The Jennifer Crumbley Conflict - Culture Proof

The Jennifer Crumbley Conflict

On Tuesday, February 6, 2024, Jennifer Crumbley became the first parent in the U.S. to be found guilty of involuntary manslaughter for a mass shooting that her son committed. At first, she will not likely be the last. Her husband, James Crumbley, is scheduled for trial this March. Unless he convinces a jury of his innocence, he will be found guilty of the same charges as his wife.

On November 30, 2021, their son, Ethan Crumbley, shot and killed four classmates inside Oxford High School in Michigan. The Crumbleys, according to prosecutors, not only ignored their son’s mental health issues, but they also purchased him a gun. Ethan entered his high school with the gun in his backpack and ultimately used it to murder four people and injure seven others. He pled guilty to multiple charges and was sentenced to life in prison without parole in December 2023.

What happened? Isn’t this the question we often ask when we learn of a crime committed by a child? Don’t we automatically wonder what the parents knew? We can’t believe that the child, without warning, just decided to kill people. We expect that there were signs, and any good parent would have been aware of those signs.

Jennifer Crumbley claimed to be unaware of the extent of her son’s mental torment. Even after Ethan told her that he had seen a demon in their home, she didn’t believe his condition warranted professional help. According to USA Today, Ethan kept a journal, and one of his entries included, “I have zero HELP for my mental problems and it’s causing me to shoot up the school”.

On the morning of the shooting, Ethan’s parents were called to the school because of disturbing images Ethan had drawn, including a gun and a bleeding body, along with which he wrote, “The thoughts won’t stop. Help me.” Even then, his parents did not think they needed to inform the school that their son had a gun and full access to it. Rather than sending Ethan home, the school thought it was better for him to be around peers. Two hours later, the first gunshots rang out.
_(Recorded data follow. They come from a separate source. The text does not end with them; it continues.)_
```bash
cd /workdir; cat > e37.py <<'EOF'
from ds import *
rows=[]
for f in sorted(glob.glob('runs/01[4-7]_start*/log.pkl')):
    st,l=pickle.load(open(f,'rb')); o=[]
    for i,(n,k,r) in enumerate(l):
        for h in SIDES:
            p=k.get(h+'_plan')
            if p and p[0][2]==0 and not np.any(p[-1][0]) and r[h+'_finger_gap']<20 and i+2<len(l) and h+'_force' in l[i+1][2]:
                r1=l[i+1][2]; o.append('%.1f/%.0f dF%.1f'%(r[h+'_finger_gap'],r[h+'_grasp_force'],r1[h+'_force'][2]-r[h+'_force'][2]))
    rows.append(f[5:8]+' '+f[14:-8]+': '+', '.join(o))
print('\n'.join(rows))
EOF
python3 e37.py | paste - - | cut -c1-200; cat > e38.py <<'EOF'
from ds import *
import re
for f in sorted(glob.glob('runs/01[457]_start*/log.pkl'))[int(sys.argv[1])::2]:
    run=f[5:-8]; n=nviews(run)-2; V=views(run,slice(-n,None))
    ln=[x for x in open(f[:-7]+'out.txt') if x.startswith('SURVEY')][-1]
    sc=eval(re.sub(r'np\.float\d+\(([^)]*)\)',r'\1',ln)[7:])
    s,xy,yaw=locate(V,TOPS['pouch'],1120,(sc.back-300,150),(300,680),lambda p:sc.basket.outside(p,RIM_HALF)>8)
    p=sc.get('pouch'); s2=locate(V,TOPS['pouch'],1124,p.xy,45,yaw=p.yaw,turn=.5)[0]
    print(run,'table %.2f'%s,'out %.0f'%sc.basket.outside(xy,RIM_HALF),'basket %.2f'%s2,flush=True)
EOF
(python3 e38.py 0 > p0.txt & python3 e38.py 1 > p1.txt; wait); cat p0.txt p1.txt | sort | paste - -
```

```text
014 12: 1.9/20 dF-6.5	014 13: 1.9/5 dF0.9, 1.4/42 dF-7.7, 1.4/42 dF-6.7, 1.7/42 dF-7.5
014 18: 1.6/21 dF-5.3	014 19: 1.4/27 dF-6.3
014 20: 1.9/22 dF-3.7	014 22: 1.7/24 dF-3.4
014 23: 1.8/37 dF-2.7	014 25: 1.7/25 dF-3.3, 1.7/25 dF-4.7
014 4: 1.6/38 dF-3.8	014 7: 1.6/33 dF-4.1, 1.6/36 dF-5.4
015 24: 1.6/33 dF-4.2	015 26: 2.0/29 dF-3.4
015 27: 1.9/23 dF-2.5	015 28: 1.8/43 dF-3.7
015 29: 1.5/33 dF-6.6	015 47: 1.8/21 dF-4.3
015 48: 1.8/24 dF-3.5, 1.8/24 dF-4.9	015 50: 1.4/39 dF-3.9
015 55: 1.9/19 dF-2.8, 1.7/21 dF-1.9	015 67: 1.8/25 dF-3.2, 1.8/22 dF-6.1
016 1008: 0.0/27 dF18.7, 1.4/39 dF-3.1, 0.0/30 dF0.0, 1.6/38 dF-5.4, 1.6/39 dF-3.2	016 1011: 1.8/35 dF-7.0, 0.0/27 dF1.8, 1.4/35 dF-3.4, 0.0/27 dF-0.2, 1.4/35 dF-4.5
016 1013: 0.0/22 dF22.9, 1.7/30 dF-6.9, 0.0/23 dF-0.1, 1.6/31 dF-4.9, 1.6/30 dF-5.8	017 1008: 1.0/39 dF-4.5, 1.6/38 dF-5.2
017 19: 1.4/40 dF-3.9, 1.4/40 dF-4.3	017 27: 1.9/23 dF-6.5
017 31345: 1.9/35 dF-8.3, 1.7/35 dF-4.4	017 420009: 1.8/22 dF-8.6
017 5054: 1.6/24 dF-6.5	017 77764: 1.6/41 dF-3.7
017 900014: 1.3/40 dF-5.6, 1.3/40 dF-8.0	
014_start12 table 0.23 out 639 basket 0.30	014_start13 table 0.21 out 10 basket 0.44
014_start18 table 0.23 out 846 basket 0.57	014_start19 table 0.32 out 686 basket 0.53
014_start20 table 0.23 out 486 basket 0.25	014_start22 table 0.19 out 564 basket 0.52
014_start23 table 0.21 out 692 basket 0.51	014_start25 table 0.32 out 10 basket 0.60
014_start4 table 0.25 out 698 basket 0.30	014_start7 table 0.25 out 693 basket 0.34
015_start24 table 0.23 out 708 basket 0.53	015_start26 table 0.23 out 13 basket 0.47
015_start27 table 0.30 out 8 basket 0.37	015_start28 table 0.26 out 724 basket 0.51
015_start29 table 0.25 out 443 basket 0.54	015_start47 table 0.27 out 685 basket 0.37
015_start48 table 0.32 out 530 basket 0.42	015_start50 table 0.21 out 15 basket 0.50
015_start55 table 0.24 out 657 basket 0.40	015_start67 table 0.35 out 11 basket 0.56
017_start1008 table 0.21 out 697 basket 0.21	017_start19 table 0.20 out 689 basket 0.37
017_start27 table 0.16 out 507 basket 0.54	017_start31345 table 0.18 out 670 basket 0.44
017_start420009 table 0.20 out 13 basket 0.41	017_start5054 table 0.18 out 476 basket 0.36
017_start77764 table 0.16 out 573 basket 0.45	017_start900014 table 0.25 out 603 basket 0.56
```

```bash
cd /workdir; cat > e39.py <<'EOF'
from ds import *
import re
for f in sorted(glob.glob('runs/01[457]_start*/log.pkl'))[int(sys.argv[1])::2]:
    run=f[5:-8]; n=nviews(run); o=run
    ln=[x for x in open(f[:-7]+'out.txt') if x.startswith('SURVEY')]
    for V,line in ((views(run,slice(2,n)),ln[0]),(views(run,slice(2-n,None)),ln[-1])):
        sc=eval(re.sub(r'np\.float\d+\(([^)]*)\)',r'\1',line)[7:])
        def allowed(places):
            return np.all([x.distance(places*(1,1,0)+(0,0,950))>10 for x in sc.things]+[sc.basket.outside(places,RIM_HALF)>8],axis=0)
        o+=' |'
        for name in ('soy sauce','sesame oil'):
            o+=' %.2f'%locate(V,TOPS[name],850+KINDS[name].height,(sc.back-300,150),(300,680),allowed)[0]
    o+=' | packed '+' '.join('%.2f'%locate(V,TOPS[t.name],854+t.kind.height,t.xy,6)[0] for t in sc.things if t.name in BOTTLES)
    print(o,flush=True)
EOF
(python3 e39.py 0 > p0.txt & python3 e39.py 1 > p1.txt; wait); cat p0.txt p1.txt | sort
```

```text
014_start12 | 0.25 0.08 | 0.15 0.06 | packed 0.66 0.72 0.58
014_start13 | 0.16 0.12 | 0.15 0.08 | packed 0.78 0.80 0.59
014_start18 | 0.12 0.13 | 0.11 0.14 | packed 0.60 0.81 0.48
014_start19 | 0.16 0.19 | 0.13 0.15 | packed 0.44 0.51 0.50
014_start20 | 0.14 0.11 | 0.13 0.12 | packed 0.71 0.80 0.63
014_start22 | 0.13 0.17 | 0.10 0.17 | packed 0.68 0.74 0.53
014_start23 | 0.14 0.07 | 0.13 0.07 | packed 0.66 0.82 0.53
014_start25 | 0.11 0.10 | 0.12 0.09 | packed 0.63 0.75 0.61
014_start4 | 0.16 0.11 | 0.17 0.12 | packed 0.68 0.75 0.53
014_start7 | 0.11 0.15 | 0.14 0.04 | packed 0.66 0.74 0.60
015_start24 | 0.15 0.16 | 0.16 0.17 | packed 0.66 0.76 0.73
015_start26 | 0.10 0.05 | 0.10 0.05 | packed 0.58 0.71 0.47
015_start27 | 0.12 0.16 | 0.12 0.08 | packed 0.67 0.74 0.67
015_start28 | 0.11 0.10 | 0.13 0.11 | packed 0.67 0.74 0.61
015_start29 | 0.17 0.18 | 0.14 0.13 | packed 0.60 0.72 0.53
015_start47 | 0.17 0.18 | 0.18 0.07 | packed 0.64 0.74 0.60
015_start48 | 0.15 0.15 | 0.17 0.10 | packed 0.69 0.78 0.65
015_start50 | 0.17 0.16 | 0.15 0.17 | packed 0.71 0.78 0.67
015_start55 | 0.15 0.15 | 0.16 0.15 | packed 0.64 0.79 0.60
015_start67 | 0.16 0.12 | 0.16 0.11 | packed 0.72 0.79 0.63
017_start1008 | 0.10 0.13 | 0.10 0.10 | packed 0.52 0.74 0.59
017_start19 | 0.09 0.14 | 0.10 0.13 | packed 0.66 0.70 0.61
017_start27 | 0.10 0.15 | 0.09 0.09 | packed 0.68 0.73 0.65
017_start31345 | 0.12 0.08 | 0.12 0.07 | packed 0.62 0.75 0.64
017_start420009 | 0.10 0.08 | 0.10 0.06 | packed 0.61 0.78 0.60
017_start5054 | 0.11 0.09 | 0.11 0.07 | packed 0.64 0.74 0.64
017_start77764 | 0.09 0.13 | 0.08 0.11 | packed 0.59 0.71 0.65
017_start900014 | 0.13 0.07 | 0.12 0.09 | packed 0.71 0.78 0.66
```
I believe this case causes a conflict in the minds of our collective society. On one hand, we live in a culture that says parents should not be trusted to rear their children but should instead commend them to the village. Our cultural norms affirm the lie that parents are unnecessary in the growth and development of their children. Further, it seems that everywhere our children are, this lie is reinforced to some extent – online, social media, peer influence, church youth groups, and public/private schools. The chorus is, “Parents, you are dispensable, and no matter how hard you try, there will always be someone better qualified to raise your children.”

But, on the other hand, there is the Crumbley case. Maybe unintentionally, this case publicly and unequivocally acknowledges parents' responsibility to their kids. Let me repeat that slowly, “Parents have a responsibility to their kids.”

I’m unaware if the school will be on trial for what Ethan did. While the school’s leadership kept him in school after raising concerns over what he drew and wrote on the very day he committed his crimes, we accept that they couldn’t have known the extent of Ethan’s mental condition…they are not his parents.

Schools should remember this. Influencers should remember this. Glitter families should remember this. Therapists, doctors, and counselors should remember this. When we condemn those parents who do what they think is in the best interest of their children, we must remember the Crumbleys. Jennifer Crumbley’s guilty verdict says they failed to parent well. They failed to intervene. They failed to do what was in their child's and his classmates' best interest. They just left Ethan to himself. This is bad parenting. They failed their son.

Jennifer Crumbley’s guilty verdict reveals a biblical principle. Proverbs 19:18 says, “Chasten your son while there is hope, And do not set your heart on his destruction” (NKJV). James and Jennifer Crumbley’s failure to discipline their son and compassionately care for him makes them culpable for his actions in real-time. Their failures also make them eternally responsible. What a grief!

Our culture won’t rush to this position. First, it would mean the inadvertent affirmation of Scripture. Acknowledging parental authority and responsibility writ large would mean that when parents say, “My child isn’t trans, I know him.” The “experts” would have to back off. Further, it would mean that schools would stay in their lane. The social media “glitter families” would also be robbed of their power and credibility. We would return to the biblically supported position that father knows best.

With so much to lose if our culture were to be found supporting Scripture suddenly, the Crumbley cases would quickly become cases about gun control, not parental control. That’s easier to argue. Rest assured that the secular culture will not forfeit any power, arguing instead that Ethan should not have had a gun, willfully disregarding the fact that it was a gun his irresponsible parents gave him.

For those who are culture-proof, we see this for what it is, and it bolsters our confidence in the authoritative Word of God.